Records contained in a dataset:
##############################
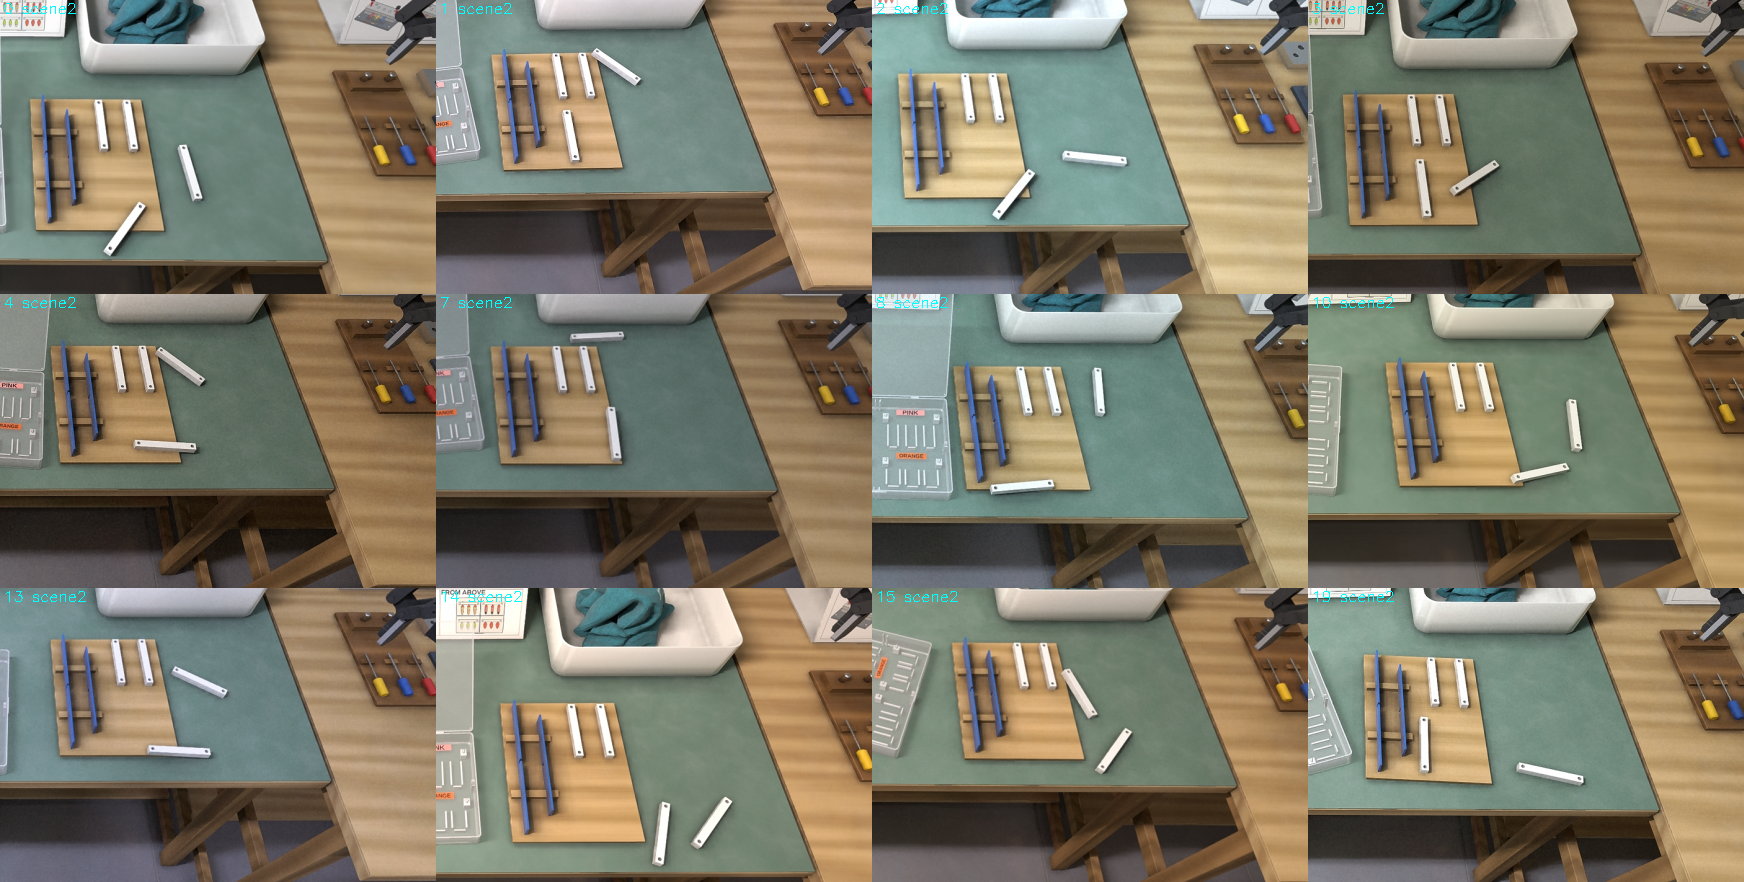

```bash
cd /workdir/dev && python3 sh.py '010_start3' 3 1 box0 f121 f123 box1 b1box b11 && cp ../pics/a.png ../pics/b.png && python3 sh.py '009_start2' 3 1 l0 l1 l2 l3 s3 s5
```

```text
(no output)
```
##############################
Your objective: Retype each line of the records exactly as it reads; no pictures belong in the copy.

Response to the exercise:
```bash
cd /workdir/dev && python3 sh.py '010_start3' 3 1 box0 f121 f123 box1 b1box b11 && cp ../pics/a.png ../pics/b.png && python3 sh.py '009_start2' 3 1 l0 l1 l2 l3 s3 s5
```

```text
(no output)
```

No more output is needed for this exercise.